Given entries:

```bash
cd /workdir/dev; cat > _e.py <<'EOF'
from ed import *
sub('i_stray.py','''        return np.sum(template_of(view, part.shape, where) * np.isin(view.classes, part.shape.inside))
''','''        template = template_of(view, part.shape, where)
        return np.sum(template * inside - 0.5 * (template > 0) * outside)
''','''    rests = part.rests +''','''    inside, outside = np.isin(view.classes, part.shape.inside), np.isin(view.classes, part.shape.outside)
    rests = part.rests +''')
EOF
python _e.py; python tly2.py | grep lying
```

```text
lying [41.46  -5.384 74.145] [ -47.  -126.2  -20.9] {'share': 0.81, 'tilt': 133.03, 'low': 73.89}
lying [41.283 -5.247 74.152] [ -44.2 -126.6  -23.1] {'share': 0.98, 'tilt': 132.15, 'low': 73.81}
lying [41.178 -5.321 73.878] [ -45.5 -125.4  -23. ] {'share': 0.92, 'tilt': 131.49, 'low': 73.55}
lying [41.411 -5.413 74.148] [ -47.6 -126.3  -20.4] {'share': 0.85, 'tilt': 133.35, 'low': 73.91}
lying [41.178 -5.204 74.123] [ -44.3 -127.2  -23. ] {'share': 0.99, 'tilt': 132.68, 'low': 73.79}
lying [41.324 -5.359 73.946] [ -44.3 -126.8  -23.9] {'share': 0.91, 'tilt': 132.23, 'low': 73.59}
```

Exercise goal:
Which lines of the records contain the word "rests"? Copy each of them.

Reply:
''','''    rests = part.rests +''','''    inside, outside = np.isin(view.classes, part.shape.inside), np.isin(view.classes, part.shape.outside)
    rests = part.rests +''')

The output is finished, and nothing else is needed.